1. Establish a joint venture company:

- Create a new jointly-owned company for the purpose of the joint venture.

- Consider alternative structures if tax and cost efficiency require it.

2. Define the activities of the joint venture:

- Focus the business on a specific field and agree on the inclusion of other technologies and products.

- Develop and approve an initial business plan.

3. Contribute to the joint venture:

- Transfer existing interests to the joint venture.

- Continue business operations until the joint venture is completed.

- Discuss the sharing of technology and licensing of trademarks and names.

4. Determine the valuation:

- Negotiate and agree on a valuation process and methodology.

- Consider appointing an independent valuer.

- Provide all necessary information for the valuation process.

- Bridge any material differences in valuations to maintain the proportionate equity relationship.

5. Secure capital and funding:

- Aim for the joint venture to be self-financing.

- Obtain additional funds from third parties.

- Support the joint venture according to the current business plan.

- Provide necessary guarantees and undertakings.

6. Establish the board and management:

- Appoint an equal number of directors from each party.

- Give equal voting rights to each party.

- Assign a chairman and deputy chairman.

- Appoint senior management positions.

7. Draft a shareholders agreement:

- Reserve certain key decisions for mutual agreement.

- Address dividend policy, auditors, financial year, management accounts, pre-emption rights, non-competition undertakings, and dispute resolution.

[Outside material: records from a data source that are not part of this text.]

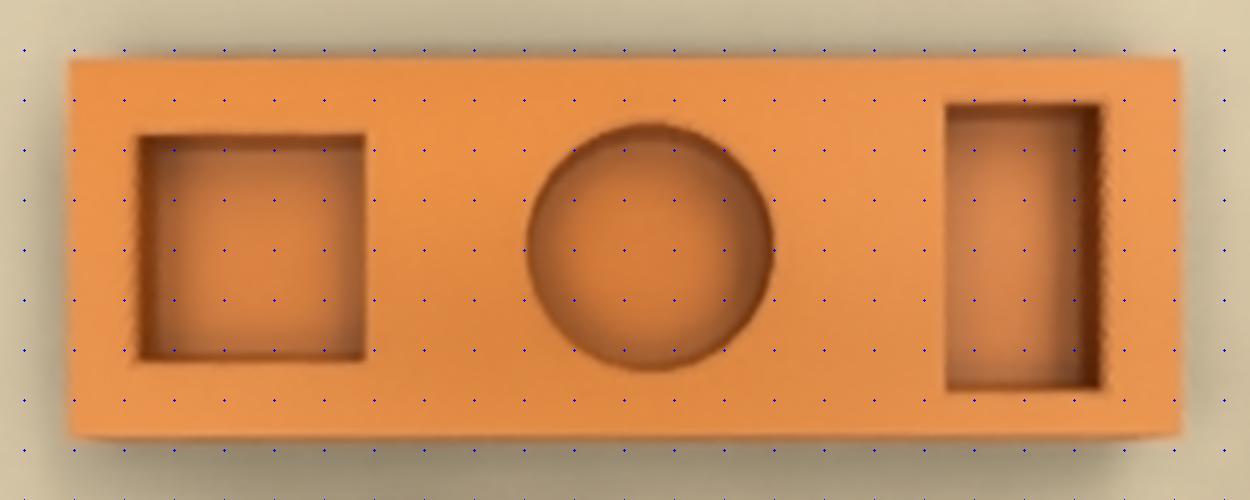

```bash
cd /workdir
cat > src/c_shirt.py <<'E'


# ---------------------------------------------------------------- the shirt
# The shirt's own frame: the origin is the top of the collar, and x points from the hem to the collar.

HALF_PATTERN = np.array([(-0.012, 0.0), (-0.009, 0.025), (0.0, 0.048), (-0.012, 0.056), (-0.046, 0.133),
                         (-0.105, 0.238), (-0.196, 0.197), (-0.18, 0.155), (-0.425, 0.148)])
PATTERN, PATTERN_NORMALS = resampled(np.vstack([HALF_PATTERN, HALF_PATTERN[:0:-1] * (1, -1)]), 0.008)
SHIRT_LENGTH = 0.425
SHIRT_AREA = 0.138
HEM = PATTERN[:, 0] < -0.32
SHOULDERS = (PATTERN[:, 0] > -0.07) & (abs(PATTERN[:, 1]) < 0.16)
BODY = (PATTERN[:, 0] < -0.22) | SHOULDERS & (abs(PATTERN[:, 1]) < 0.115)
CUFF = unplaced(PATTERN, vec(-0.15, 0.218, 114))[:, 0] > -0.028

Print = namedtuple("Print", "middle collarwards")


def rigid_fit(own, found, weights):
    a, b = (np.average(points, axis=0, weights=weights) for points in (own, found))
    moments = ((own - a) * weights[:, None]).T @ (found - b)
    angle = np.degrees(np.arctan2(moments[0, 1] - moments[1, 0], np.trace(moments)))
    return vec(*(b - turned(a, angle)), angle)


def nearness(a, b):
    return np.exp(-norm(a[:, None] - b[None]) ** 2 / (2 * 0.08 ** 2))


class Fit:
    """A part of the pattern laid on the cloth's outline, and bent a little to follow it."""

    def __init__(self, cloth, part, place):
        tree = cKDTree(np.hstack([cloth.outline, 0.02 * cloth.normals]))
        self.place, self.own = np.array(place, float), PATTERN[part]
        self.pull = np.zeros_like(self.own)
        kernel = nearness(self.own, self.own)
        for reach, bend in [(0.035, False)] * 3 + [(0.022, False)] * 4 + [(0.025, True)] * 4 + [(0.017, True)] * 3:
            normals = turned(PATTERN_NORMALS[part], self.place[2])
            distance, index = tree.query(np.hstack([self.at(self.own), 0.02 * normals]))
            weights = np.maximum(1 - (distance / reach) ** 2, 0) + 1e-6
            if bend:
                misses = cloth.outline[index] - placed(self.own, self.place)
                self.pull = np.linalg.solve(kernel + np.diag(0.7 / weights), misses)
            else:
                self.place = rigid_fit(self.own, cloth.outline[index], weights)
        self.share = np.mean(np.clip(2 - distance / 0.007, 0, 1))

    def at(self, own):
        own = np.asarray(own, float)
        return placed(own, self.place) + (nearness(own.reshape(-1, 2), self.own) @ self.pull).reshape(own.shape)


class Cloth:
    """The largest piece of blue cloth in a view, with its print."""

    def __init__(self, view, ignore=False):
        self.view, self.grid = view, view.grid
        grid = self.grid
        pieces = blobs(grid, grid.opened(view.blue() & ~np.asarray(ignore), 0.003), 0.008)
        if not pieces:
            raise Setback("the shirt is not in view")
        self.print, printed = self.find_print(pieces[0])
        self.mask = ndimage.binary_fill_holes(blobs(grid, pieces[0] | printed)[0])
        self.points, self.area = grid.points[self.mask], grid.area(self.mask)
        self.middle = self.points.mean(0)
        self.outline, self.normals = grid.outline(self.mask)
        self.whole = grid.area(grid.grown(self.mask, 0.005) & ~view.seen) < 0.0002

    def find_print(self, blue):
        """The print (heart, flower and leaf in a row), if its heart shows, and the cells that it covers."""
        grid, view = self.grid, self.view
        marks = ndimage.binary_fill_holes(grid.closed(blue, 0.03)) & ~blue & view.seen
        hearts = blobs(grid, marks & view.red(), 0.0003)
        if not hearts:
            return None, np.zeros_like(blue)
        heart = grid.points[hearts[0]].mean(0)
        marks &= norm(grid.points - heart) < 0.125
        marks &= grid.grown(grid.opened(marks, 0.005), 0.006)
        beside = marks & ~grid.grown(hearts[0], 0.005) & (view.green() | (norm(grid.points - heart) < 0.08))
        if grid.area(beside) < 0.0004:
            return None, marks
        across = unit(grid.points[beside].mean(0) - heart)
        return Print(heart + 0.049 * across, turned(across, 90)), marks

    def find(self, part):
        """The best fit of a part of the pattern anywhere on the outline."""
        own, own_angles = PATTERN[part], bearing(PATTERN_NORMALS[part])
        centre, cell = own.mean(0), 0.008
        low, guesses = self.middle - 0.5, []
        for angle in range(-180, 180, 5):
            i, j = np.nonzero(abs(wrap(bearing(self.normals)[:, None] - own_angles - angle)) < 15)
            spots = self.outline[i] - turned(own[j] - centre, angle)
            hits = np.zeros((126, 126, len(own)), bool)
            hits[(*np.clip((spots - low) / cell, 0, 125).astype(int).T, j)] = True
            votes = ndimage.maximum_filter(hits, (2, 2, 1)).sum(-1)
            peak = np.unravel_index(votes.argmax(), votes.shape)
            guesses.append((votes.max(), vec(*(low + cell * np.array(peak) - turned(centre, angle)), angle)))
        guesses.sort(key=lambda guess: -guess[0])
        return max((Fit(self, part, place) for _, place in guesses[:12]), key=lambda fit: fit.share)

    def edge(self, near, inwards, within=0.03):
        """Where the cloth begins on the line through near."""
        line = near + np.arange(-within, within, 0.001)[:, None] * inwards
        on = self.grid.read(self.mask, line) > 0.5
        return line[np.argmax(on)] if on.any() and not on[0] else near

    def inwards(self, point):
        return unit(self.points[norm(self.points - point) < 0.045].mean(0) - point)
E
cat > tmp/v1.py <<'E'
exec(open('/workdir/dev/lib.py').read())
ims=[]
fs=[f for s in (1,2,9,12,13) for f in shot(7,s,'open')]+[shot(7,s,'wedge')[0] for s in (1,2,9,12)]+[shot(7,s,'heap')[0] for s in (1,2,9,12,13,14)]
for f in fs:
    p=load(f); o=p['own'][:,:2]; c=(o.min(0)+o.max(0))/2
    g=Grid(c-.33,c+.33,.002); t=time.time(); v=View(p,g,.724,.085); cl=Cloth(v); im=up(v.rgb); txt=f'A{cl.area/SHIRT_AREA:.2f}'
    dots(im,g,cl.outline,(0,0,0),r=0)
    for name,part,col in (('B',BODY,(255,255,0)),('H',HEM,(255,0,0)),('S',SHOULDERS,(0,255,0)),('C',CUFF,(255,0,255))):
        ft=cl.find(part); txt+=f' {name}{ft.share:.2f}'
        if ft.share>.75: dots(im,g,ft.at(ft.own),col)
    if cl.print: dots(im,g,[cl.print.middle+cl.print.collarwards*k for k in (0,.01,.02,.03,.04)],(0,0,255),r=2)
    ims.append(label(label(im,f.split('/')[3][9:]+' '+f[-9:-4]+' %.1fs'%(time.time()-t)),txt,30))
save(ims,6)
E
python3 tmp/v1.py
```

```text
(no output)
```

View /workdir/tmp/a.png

8. Obtain third-party approvals:

- Identify and obtain necessary consents or approvals.

- Seek consents of other partners and regulatory authorities.

- Obtain tax clearances if required.

9. Maintain confidentiality and control announcements:

- Keep information confidential unless required by law or for professional advice.

- Obtain written approval for public announcements or press releases.

10. Resolve disputes:

- Follow the jurisdiction clause for legal proceedings.

11. Serve notices and communicate:

- Provide written notices via email, hand delivery, or recorded delivery.

- Update contact information promptly.

12. Understand the non-binding nature of the MOU:

- Recognize that the MOU does not create legal obligations.

- Use it as a basis for negotiating legally definitive agreements.

- Seek approval from the boards of directors of the parties.

 

Note: This guidance is a summary and does not cover all details and considerations. Refer to the full document for complete information.